Grantee: Trustees of Boston University, BUMC
Principal Investigator: Eugene Declercq
Project Number: R40MC29444
Project Date: 04/01/2016

Final Report

(SDAS) Perinatal Outcomes for Pregnant High Utilizers of Unscheduled Hospital-Based Care Final Report (PDF)

Age group(s)

  • Women/Maternal
  • Prenatal
  • Perinatal/Infancy (0-12 months)

Targeted/Underserved Population

  • African American
  • Asian/Pacific Islander
  • Hispanic/Latino
  • Native American/Alaskan Native

Abstract

Principal needs and problems addressed: The proposed project will explore characteristics and outcomes associated with likely one of the highest risk populations in U.S. maternal and child health- regnant women who signal unmet need during pregnancy through the repetitive use of unscheduled care in emergency rooms and obstetric triage areas. While studies specific to pregnant high utilizers of unscheduled care are rare, work from other contexts has found high utilization to be clearly associated with underinsurance, poverty, intimate partner violence, childhood maltreatment, chronic illness, disability, housing instability, food insecurity, mental illness, and substance use disorder. This study will examine extremes of unscheduled care utilization by pregnant women at the state-level using a population health approach (Strategic Research Issue I). Our results will be stratified by race/ethnicity and insurance status to identify any sociocultural disparities in how perinatal health utilization behaviors may correlate to health system access and outcome (Strategic Research Issue II).
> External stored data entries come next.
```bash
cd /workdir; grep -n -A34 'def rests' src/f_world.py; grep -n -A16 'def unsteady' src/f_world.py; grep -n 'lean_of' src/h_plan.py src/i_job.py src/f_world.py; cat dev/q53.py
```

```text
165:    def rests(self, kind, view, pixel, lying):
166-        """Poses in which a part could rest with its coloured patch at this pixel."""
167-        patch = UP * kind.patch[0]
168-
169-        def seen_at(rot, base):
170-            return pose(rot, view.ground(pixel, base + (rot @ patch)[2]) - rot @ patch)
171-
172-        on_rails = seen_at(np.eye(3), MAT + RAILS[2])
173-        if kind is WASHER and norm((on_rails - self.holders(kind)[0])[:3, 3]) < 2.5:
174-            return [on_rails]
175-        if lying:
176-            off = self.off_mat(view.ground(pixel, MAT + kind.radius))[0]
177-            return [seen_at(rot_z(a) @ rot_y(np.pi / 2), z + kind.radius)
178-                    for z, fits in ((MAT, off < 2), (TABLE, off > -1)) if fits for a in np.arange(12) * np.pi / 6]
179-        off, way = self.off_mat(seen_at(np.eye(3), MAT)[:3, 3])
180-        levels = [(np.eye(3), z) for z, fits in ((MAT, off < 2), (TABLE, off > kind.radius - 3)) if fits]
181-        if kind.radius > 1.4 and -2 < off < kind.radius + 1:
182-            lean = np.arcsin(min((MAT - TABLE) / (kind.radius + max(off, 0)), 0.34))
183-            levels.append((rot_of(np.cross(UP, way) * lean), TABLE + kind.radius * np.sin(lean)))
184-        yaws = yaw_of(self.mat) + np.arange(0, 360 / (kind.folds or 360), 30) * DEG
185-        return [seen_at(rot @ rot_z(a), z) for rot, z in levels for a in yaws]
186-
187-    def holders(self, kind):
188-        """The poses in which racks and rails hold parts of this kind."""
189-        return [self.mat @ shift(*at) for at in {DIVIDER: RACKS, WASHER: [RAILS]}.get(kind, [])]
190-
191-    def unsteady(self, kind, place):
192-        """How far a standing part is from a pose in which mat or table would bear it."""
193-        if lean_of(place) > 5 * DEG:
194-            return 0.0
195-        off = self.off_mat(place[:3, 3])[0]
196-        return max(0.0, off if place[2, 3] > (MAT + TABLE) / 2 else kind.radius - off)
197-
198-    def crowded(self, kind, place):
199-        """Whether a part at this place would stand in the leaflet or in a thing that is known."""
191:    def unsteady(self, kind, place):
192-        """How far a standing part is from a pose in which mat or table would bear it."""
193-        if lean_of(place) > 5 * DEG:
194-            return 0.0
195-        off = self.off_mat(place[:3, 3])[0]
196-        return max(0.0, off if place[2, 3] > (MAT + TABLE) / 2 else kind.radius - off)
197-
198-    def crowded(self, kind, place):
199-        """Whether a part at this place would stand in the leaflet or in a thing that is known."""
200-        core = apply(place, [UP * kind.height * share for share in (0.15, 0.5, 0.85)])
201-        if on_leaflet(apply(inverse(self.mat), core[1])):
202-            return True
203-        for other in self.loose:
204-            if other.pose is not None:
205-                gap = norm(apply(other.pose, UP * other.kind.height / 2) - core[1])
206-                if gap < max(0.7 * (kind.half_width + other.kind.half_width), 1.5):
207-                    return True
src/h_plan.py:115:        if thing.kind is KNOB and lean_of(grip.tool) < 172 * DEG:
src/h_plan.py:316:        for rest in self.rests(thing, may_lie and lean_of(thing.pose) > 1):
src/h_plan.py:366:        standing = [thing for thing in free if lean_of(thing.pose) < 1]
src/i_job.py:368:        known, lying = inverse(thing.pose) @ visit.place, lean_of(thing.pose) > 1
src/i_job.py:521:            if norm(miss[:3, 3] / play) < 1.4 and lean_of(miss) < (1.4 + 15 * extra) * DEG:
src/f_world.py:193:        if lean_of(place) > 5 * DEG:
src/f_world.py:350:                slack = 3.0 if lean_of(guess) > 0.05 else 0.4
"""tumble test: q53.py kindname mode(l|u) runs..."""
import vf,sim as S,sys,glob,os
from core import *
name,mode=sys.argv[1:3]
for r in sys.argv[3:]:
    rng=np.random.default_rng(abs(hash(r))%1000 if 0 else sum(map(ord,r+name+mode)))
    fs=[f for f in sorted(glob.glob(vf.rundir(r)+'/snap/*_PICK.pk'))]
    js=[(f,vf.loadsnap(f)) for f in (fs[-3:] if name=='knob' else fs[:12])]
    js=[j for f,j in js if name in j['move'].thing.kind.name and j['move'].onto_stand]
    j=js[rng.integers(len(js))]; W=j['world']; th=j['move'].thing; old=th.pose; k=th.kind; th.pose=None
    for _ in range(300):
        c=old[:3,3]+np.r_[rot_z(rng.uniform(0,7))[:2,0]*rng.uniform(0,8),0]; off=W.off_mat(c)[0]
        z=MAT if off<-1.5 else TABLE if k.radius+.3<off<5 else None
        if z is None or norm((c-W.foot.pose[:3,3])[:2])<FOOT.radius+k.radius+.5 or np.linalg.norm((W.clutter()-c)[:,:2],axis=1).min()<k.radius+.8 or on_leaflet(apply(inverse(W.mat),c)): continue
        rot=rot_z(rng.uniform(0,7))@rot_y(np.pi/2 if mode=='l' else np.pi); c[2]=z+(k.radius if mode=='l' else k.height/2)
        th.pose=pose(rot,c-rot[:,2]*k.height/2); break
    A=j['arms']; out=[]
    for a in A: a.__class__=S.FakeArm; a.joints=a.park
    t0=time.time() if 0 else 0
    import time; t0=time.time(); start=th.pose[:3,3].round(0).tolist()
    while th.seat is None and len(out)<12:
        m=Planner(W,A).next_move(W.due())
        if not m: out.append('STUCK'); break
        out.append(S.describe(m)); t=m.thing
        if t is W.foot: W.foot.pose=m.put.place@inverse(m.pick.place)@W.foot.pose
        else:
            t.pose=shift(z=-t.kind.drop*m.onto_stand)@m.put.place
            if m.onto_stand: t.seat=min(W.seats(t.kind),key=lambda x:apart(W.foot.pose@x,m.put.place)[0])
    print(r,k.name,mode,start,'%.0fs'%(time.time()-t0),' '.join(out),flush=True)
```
We will also examine patterns in unscheduled high utilization by hospital level and type, individual use of outpatient prenatal and postpartum care, and associated maternal and infant health outcomes (Strategic Research Issue III). Our examination of long-term maternal health and the impact of maternal utilization behaviors and health system organization on infant health will address Strategic Research Issue IV on promoting healthy development. Database to be Analyzed: We will analyze births in Massachusetts from 1998-2012 using the Pregnancy to Early Life Longitudinal (PELL) dataset. PELL data from 1998-2011 includes 1,032,700 live births and 5,251 fetal deaths occurring to 720,317 mothers.